Philippine Stock Market Wrap-up Report October 26, 2018

Manila, Philippines – The Philippine Stock Market rebounded today following the bounce in the US markets last night.

The index closed at 7064.33, higher by 97.49 points or 1.40 percent. The broader all-share index was higher by 1.20 percent.

Most of the sub-indices were up for the day except for the Mining and Oil sector.

The best performing sector is the Holdings sector falling by 2.14 percent. The Property sector follows with a drop of 2.07 percent.

Within the Holdings sector, SM led the sub-index higher as it closed at 895.0. The figure is higher by 4.07 percent versus yesterday’s close.

Meanwhile, AC locked at 920.0, which is higher by 3.37 percent. SMC ended the trade at 164.50, increasing by 2.94 percent. COSCO closed at 20.95 with a 2.20 percent rise.

Within the Property sector, SMPH led the sub-index lower as it closed at 34.50. The amount is higher by 2.37 percent versus yesterday’s close.

Furthermore, ALI ended the trade at 38.75, increasing by 1.97 percent. MEG closed at 4.41 with a rise of 2.56 percent. RLC locked at 65.30, a 1.80 percent increase.

Which Stocks Traded the Largest Volume?

The most active stocks today include URC with PHP 364.10 million in traded value. ISM made it to the top gainers with a traded value of PHP 277.41 million. ALI also had PHP 247.26 million in traded value.

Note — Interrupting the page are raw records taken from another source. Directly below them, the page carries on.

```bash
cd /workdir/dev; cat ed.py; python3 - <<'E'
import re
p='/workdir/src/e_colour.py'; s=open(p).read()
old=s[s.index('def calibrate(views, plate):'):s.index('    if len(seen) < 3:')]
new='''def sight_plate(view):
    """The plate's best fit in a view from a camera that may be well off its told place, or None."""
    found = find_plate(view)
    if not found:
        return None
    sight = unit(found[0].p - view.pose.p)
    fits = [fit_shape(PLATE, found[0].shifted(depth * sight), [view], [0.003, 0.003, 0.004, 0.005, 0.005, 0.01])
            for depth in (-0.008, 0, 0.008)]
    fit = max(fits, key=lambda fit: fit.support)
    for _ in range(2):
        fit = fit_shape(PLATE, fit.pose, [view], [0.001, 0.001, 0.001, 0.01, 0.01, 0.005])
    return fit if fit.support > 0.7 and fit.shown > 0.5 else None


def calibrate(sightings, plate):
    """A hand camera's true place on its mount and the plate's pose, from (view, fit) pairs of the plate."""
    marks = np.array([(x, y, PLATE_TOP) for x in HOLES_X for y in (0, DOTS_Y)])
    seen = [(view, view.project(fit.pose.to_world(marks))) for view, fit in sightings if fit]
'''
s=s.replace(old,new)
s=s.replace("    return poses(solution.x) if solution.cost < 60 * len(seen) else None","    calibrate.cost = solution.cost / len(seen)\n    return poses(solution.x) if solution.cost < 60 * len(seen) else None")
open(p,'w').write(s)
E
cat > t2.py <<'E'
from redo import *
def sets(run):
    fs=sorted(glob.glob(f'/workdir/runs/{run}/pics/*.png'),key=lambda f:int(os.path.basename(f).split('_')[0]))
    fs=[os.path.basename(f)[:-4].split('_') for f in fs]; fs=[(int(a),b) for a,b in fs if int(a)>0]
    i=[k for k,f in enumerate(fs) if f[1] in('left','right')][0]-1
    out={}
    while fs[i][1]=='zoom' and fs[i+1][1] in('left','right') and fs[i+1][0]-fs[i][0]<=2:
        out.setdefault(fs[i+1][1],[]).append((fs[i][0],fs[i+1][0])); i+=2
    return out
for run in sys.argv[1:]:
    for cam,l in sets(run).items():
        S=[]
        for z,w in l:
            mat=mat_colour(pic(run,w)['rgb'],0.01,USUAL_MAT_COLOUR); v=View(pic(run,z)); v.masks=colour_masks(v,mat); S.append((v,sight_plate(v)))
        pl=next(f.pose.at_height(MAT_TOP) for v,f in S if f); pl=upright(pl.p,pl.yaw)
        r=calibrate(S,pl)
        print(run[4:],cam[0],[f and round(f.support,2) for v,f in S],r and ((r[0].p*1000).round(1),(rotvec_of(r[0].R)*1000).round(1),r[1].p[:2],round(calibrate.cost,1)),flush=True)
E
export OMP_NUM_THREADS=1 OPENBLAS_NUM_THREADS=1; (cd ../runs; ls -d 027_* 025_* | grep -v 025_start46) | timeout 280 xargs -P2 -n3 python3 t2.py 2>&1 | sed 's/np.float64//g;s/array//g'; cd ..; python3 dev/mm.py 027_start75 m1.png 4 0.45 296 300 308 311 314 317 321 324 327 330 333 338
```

Gainers and Losers for the Day

Significant gainers for the day include NOW, which is higher by 10.09 percent, ECP by 9.80 percent, ISM by 7.48 percent, IRC by 7.14 percent, and WEB by 4.59 percent.

On the other hand, the notable losers include X by 6.67 percent and STR by 5.39 percent.

There were 80 advances and 99 declines, while 56 names remain unchanged. Value turnover totaled PHP 4.47 billion. Foreign exchange rate stood at USD 1: PHP 53.80.

Financial System Strong

Bangko Sentral ng Pilipinas (BSP) stated that even amidst external uncertainties, the country’s financial system is sound and is poised to sustain growth in the coming years.

Most of the financial metrics such as deposits, loans, investments, capital accounts, assets, and core income have grown by double digits.

The central bank added that the continued growth illustrates the resilience of the economy even with foreign uncertainties.

Non-performing loans are still low at 1.90 percent despite the expansion on banks’ loan portfolios as they remained prudent. They have maintained a “satisfactory” asset quality.

Some of the external risks the BSP has identified include the trade war between China and the US, rising inflation expectation, oil price hike, and faster-than-expected rate hikes in the US.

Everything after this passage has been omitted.